B. Inciter les emprunteurs pour dépasser le risque d’aléa moral

Outre la théorie des contrats contingents présentée précédemment, une autre voie de recherche destinée à prendre en compte le risque d’aléa moral est celle empruntée par la théorie de l’agence en recourant aux contrats incitatifs.

Une relation d’agence est définie par Michael Jensen et William Meckling comme « un contrat par lequel une ou plusieurs personnes (le principal) engage une autre personne (l’agent) pour exécuter en son nom une tâche quelconque qui implique une délégation d’un certain pouvoir de décision à l’agent » (1976, cité par Coriat & Weinstein, 1995, p. 93). L’agent peut agir de manière préjudiciable aux intérêts du principal, sans que ce dernier ne puisse observer la réalité de ce comportement (aléa moral).Appliquée à la relation de crédit, le prêteur est le principal et l’emprunteur l’agent dans la mesure où ce dernier détient l’information et met en œuvre le projet à financer. Le conflit d’intérêt porte donc sur le comportement de l’emprunteur qui n’est pas observable sans coût par le prêteur, et qui peut s’avérer plus risqué qu’initialement annoncé ou se traduire par la diffusion à la banque de résultats volontairement sous-estimés.

Le défi pour le prêteur est de parvenir à proposer un contrat de prêt conduisant l’emprunteur à adopter un comportement qui aille dans son intérêt. Ces contrats incitatifs ont fait l’objet de différentes modélisations. Robert Townsend (1979) propose qu’en cas d’échec du remboursement, l’entreprise financée passe sous contrôle de la banque. Douglas Diamond (1984) élabore un contrat qui mixe un intérêt fixe, une menace de faillite et éventuellement la perte de garanties. Enfin, Douglas Galle et Martin Hellwig (1985) recourent également à la menace de mise en faillite comme source d’incitation. Dans ce dernier modèle, tout comme dans le précédent, le plan de remboursement ne dépend pas du résultat du projet car cela « inciterait l’emprunteur à déclarer le résultat auquel correspond le versement le plus faible et obligerait la banque à des vérifications coûteuses. C’est seulement lorsque le remboursement de la technologie est trop faible pour couvrir le remboursement fixé que l’investisseur observe le résultat et cette observation s’identifie à la faillite » (Rivaud-Danset, 1996, p. 941).
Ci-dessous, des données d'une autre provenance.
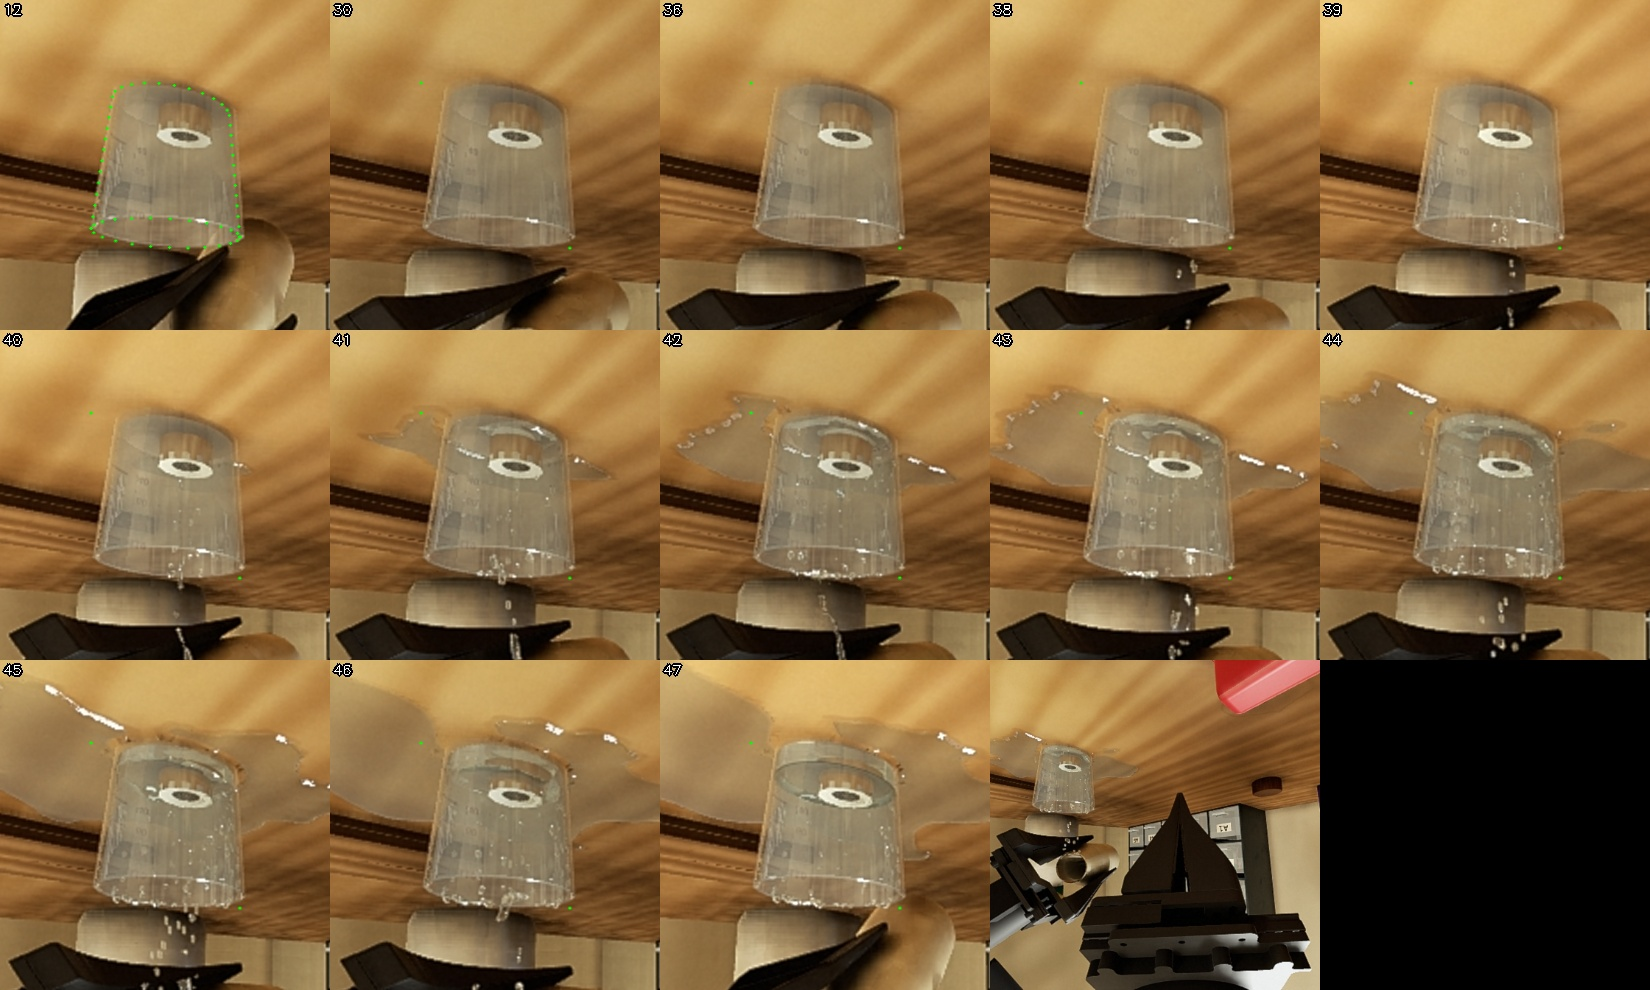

Les différents modèles traitant de l’asymétrie d’informationex ante et ex post que nous avons succinctement présentés ont tous en commun de ne porter que sur des relations de crédit sur une seule période (la relation s’interrompt avec le remboursement du prêt), ce qui affaiblit les raisonnements développés. Stiglitz et Weiss (1986) font ainsi un double constat d’échec des « menus de contrat ».

D’une part, l’accroissement des garanties exigées favorise les riches qui entreprennent des projets plus risqués. Les banques sont alors confrontées à un problème potentiel de sélection adverse. D’autre part, l’emprunteur étant omniscient, il peut déjouer les dispositifs destinés à le sélectionner (les riches se feront passer pour pauvres). Cela rend « inopérants les repères mis en place pour le classer comme un objet, le traiter comme un risque » (Rivaud-Danset, 1995, p. 234). Les banques n’ont donc d’autres solutions que de rationner la demande. Il est alors utile de considérer les relations de crédit dites de long terme dans la mesure où elles remettent en partie en cause la validité de certaines hypothèses retenues dans les modèles précédents, mais également parce qu’elles donnent plus de poids aux dispositifs destinés à limiter le risque d’aléa moral.